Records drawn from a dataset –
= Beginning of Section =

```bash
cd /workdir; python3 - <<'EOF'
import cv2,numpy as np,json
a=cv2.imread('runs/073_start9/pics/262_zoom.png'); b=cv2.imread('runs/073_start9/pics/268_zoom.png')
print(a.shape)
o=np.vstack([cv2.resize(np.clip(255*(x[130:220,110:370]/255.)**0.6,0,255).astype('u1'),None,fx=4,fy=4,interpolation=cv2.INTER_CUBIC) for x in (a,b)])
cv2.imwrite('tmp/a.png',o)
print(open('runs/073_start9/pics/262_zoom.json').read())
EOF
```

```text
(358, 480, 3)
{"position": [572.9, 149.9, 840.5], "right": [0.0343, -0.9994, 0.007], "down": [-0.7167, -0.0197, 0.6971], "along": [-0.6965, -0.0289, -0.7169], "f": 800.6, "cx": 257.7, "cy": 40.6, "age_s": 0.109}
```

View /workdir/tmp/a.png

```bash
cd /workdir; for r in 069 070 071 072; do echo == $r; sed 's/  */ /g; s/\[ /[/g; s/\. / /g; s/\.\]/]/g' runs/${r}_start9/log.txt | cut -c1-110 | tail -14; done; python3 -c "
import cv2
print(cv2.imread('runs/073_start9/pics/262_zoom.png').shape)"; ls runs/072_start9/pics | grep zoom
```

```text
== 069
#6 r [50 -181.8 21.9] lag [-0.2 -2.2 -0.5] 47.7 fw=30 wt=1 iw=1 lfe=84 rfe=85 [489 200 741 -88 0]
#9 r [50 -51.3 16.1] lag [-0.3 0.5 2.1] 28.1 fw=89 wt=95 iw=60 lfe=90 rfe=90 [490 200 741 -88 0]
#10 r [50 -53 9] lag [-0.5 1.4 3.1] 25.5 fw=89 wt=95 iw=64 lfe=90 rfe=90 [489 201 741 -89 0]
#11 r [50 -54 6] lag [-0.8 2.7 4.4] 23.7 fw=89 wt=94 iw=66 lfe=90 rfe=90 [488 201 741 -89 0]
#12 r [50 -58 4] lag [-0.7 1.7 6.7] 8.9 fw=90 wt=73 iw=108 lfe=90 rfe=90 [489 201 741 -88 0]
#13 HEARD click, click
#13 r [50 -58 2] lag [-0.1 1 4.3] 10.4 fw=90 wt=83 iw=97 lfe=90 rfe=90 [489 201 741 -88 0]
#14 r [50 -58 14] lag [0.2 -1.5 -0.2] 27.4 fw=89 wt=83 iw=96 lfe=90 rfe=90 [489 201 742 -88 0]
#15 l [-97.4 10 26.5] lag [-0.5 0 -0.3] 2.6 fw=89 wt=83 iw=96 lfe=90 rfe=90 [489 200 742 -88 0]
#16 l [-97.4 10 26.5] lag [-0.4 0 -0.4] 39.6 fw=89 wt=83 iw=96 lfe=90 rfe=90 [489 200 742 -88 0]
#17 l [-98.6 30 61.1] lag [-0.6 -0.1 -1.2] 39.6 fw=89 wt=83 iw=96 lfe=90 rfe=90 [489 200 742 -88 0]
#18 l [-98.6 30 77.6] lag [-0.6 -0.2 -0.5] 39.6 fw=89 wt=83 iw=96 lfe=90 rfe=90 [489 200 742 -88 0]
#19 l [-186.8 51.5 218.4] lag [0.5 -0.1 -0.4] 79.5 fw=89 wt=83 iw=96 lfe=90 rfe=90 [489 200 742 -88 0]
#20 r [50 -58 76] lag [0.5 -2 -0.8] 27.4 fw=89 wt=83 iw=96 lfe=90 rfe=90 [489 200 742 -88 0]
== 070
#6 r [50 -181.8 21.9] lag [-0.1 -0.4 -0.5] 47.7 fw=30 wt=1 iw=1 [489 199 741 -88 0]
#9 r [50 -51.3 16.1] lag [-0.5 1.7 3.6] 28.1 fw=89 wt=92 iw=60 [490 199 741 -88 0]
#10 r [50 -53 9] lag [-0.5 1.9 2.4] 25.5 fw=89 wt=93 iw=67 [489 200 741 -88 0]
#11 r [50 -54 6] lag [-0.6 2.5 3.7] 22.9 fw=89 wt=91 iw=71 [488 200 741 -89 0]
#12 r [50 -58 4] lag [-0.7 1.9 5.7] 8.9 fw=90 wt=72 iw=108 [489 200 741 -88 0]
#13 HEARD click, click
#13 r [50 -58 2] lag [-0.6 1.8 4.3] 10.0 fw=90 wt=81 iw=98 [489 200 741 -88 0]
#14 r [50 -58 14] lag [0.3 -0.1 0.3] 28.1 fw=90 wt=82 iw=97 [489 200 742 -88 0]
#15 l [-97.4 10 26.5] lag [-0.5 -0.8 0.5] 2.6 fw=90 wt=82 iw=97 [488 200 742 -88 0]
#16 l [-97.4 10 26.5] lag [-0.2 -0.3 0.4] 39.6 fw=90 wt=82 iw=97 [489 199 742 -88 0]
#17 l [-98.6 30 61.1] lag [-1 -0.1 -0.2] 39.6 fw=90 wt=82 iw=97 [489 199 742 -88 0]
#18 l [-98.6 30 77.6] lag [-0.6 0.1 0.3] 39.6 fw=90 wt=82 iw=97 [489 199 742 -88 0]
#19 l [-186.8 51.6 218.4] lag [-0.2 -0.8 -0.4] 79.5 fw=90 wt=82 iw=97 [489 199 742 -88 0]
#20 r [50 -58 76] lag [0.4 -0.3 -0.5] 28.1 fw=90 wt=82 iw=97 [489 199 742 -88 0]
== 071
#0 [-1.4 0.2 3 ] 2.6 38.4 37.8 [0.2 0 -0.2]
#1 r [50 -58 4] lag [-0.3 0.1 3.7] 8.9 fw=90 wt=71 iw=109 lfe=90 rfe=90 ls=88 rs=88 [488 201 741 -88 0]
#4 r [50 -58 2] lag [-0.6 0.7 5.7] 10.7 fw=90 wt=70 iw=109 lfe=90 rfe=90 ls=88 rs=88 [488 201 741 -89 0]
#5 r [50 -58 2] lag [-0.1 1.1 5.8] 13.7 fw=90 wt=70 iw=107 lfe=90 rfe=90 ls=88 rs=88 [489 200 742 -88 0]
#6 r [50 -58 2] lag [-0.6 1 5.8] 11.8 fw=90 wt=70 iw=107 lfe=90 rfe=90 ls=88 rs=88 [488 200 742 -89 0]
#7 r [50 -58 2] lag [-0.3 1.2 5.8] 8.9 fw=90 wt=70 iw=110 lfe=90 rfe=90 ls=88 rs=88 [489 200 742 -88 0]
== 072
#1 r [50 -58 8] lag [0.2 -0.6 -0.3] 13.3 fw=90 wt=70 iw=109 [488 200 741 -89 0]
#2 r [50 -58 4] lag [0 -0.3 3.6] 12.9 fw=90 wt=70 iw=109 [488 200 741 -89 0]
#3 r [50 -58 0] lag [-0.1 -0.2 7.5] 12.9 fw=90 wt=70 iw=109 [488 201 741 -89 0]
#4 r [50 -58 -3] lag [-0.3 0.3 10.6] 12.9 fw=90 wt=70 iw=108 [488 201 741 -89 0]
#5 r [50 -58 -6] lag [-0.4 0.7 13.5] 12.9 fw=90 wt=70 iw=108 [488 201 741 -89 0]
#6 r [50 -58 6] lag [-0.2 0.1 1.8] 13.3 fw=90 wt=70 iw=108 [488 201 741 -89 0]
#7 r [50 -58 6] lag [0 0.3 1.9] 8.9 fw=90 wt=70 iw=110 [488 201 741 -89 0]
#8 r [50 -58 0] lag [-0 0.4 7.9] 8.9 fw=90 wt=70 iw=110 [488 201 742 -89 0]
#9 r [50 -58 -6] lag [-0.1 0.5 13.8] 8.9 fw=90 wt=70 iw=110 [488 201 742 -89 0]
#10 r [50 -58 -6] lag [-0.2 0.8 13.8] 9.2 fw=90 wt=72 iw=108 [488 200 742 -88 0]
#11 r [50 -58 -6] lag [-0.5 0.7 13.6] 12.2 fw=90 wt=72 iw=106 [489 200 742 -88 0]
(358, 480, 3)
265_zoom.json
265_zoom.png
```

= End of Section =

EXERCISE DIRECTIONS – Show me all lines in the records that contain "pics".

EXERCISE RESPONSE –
a=cv2.imread('runs/073_start9/pics/262_zoom.png'); b=cv2.imread('runs/073_start9/pics/268_zoom.png')
print(open('runs/073_start9/pics/262_zoom.json').read())
print(cv2.imread('runs/073_start9/pics/262_zoom.png').shape)"; ls runs/072_start9/pics | grep zoom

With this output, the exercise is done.